Although most of the items on the EAFAAA loaded on the same factors as they did in the initial version, the results necessitated changes in the order and composition of the factors from the initial version. Factor 1 retained its primary characteristics and was composed of items related to work (health care) and relationships with patients who have alcohol use disorders. However, 12 items that were included under this factor in the preliminary version10 (Item numbers 02, 07, 12, 16, 20, 24, 36, 40, 44, 47, 49 and 51) were reallocated after performing the EFA and are part of Factor 2: The individual with alcohol use disorders in the current version. Another significant change resulting from this analysis was the grouping of items from Factors 2 (9 items, numbers 03, 07, 11, 15, 19, 23, 27, 39 and 43) and 3 (2 items, 31 and 35) of the initial version, termed factor etiology and factor disease, respectively, into Factor 3 of the final version: Etiology of alcoholism. As a final point, with the elimination of Factor 4 from the preliminary version, Factor 5: Alcoholic beverages became the fourth Factor in the final version of the scale, termed Alcohol and its use. This factor changed the least; of the original 12 items, only 2 were not retained in the final version of the scale (“I think that drinking a shot of whiskey is considered social drinking” and “Alcohol relaxes the stresses of everyday life”).

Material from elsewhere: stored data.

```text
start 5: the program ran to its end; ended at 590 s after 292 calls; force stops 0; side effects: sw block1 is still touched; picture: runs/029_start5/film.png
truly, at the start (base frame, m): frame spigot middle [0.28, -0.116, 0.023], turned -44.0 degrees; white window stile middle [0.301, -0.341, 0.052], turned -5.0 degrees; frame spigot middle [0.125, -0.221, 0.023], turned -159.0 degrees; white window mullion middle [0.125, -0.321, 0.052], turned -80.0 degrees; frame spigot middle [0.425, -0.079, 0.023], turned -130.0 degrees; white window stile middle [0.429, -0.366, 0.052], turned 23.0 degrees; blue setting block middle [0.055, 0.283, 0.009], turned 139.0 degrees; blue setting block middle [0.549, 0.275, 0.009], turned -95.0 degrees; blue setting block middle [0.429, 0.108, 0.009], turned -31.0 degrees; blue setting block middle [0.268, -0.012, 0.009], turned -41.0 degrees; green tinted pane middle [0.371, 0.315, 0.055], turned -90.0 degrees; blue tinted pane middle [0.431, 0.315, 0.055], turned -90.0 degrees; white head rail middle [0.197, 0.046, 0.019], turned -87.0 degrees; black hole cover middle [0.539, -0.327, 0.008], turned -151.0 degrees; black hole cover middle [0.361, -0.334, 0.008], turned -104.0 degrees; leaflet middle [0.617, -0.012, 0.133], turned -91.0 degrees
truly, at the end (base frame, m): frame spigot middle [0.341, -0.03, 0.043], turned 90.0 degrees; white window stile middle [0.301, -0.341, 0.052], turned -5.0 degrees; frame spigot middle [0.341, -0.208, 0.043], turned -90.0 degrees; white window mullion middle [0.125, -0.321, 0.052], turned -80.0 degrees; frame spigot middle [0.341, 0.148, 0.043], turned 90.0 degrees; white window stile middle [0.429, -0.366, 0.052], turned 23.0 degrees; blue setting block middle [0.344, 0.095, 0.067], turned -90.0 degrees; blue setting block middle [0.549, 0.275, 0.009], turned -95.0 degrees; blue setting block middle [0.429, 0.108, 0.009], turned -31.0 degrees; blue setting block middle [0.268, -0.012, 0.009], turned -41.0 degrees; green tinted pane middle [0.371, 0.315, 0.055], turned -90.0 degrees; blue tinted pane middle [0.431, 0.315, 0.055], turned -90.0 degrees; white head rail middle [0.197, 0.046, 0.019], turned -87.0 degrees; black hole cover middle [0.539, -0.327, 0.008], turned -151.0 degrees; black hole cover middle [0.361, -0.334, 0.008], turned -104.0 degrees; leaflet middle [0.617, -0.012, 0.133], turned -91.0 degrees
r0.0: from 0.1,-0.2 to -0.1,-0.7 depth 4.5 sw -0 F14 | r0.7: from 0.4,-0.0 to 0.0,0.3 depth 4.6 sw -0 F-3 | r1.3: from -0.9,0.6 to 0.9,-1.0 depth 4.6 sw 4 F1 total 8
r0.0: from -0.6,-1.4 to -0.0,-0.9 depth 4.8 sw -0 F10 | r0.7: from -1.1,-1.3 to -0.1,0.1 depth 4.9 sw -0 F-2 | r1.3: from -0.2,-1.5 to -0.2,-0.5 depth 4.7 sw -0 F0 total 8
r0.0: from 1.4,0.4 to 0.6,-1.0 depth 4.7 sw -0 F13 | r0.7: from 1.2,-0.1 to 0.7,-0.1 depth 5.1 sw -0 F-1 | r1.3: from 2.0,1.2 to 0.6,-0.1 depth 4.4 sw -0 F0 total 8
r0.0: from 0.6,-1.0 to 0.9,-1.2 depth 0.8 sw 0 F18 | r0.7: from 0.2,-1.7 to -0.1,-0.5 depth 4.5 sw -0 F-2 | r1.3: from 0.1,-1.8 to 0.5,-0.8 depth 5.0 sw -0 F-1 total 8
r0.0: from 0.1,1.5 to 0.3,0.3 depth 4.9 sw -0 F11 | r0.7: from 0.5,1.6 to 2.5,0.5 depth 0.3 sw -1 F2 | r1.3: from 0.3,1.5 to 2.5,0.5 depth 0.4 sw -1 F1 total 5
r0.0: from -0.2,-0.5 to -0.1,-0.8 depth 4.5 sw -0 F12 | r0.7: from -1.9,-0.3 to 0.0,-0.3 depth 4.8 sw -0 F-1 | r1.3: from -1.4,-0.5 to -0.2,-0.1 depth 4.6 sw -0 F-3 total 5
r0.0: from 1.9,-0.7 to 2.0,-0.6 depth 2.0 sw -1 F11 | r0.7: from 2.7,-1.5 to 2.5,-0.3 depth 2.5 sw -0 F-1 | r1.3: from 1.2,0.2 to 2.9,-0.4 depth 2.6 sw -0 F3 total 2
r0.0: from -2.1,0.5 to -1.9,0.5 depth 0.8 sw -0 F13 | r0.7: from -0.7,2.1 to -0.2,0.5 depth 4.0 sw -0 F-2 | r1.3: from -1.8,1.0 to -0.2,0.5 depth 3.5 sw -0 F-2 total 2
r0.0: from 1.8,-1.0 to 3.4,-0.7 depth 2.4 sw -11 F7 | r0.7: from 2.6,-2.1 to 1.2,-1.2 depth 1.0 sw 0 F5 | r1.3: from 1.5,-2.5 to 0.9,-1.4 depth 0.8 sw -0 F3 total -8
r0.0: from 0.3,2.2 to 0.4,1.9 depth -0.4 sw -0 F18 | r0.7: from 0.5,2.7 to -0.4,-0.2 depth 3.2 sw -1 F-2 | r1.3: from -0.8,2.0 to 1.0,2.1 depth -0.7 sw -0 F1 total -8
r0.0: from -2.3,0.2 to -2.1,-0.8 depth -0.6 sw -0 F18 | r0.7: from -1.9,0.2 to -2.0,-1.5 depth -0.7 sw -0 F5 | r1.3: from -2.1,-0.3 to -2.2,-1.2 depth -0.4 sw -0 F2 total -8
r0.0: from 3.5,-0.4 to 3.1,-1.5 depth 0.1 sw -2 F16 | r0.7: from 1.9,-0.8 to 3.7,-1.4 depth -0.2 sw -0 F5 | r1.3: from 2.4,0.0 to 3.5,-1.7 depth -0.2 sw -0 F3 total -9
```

Although most experts11,16-19 postulate that items with a factor loading of at least 0.3 with the proposed factor are adequate for the assumption of unidimensionality of an instrument, a cutoff score of ≥ 0.4 was established for retention in this scale. After eliminating the items that have loadings below this value, the factor loadings ranged from 0.40 to 0.76, suggesting that the items retained in the final version of the EAFAAA are good representatives of the construct measured, demonstrating adequate correlation with its subscales and with the total scale.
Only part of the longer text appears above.